1限目が無事終わり、私は大きく腕を広げ身体を伸ばした。
その隣で山田涼介がソワソワと落ち着かない様子で机の上に置かれた大量のノートを見つめていた。
あなた

どうしたの?

山田涼介
山田涼介
……えっ、ああ……それがさ
どうやら英語のノートの提出を伊野尾先生から依頼されたらしく、その回収と先生の元へ運ぶ係を山田涼介が引き受ける事になってしまったらしい。
あなた

……私待ち?

山田涼介
山田涼介
いや、あなたもそうだけど真里花ちゃんもね
山田涼介が指さした方には、頭を抱えながら「わかんないよこんな問題!」と叫んでいる。

問題……。ん、問題?
あなた

も、問題って何?

山田涼介
山田涼介
あーこれだよ
山田涼介は自分のノートを私に差し出し見せてくれた。

彼のノートは、シャーペンだけでなく他の色ペンもきちんと使用し、綺麗にまとめられていた。あ、意外とマメなんだ。と関心しながらも、問題にされているという文に目を通した。
あなた

……は?

そこには“ビターチョコは初恋の味(星)”と書かれていた。なんだこれ。こんなの授業と全く関係ないと思うのは私だけだろうか?
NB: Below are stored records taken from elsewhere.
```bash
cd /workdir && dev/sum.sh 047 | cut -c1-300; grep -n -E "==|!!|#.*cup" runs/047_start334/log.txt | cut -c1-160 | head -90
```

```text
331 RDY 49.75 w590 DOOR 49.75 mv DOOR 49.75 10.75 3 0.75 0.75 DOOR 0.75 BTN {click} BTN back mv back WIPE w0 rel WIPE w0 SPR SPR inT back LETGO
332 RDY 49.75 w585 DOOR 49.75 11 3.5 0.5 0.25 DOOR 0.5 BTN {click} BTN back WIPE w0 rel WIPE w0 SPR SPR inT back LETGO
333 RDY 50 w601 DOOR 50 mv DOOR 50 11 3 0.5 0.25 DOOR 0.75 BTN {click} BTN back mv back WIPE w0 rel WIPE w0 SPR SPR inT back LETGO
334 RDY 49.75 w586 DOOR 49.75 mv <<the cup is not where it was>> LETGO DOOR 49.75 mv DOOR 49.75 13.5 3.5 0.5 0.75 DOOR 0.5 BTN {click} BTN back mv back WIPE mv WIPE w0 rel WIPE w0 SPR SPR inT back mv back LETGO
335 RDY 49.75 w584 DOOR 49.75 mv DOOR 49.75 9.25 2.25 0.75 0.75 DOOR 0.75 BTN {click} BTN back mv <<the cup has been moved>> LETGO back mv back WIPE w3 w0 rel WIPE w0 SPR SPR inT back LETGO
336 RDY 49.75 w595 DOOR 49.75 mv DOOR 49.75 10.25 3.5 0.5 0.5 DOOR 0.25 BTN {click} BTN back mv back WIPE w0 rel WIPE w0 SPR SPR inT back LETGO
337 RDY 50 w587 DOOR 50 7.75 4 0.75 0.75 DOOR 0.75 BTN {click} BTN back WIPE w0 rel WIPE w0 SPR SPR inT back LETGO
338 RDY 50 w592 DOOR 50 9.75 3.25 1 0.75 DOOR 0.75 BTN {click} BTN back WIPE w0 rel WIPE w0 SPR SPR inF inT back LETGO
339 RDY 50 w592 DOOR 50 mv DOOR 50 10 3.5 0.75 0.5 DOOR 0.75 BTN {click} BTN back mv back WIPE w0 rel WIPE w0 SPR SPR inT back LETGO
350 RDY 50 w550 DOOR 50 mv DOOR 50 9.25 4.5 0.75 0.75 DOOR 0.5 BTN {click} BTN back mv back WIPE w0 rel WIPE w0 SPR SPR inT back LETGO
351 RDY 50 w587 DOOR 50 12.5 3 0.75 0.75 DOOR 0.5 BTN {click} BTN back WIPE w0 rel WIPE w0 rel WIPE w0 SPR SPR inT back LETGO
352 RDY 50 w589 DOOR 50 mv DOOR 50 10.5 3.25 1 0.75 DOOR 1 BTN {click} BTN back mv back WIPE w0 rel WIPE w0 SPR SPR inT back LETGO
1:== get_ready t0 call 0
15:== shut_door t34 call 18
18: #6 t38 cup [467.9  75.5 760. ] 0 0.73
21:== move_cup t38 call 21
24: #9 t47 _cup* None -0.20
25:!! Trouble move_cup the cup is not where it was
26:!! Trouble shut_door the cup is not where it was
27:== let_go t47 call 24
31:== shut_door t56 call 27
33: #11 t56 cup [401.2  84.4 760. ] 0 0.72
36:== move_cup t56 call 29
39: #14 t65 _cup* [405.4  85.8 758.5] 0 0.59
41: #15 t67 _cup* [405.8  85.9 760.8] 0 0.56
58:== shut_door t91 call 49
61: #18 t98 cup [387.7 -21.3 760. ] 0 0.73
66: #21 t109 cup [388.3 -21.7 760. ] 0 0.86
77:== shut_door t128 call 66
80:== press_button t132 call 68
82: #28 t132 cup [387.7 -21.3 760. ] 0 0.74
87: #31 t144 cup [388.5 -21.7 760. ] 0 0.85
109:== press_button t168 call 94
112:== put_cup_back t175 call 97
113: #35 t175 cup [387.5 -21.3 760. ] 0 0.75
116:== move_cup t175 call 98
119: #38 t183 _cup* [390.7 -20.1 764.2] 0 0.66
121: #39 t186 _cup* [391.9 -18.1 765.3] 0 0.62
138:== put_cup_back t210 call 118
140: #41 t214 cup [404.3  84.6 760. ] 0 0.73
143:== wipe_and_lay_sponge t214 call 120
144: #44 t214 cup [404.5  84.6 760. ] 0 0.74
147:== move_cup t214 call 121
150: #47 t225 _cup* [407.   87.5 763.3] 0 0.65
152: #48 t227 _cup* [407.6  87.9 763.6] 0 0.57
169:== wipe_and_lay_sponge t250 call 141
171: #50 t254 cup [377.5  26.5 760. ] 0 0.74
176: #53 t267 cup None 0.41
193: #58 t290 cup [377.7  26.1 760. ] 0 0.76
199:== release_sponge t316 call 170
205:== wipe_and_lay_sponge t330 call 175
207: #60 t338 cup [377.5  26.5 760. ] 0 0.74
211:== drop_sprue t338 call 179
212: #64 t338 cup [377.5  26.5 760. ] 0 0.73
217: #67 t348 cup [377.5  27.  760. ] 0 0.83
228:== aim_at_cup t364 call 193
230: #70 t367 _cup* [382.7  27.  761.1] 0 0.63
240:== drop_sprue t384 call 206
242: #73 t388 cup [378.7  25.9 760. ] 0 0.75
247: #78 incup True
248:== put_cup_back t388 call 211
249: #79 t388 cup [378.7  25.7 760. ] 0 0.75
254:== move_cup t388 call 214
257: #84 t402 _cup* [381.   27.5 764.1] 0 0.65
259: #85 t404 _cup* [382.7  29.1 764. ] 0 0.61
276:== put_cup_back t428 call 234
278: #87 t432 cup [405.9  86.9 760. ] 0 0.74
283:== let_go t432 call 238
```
顔をしかめながらじっとノートと睨めっこする私に、山田涼介が「意味わかんないだろ?」と軽く笑った。
山田涼介
山田涼介
俺はグーグル使うけどな!
あなた

……ズルい

山田涼介
山田涼介
ちゅーしてくれたら見せてやってもいいぞ!
さぁ、こい!と両手を広げ身構える山田涼介を睨みながら「絶対無理!」と思い切り彼の手の平を叩いてやった。
山田涼介
山田涼介
痛てぇし!なんか酷くねぇか!?
あなた

知らない知らない!

山田涼介にキスするくらいなら自分で調べた方がうんと早いし楽だ。だがそれと同じくらいスマホを開く事が面倒で、なによりも眠たくて仕方なかった。
山田涼介
山田涼介
あっ!どこ行くんだよ〜っ!
あなた

着いてこないでぇっ!

1人で静かに保健室かどこかで昼寝でもしようかと思ったのに、山田涼介が着いてきたら計画が台無しだ。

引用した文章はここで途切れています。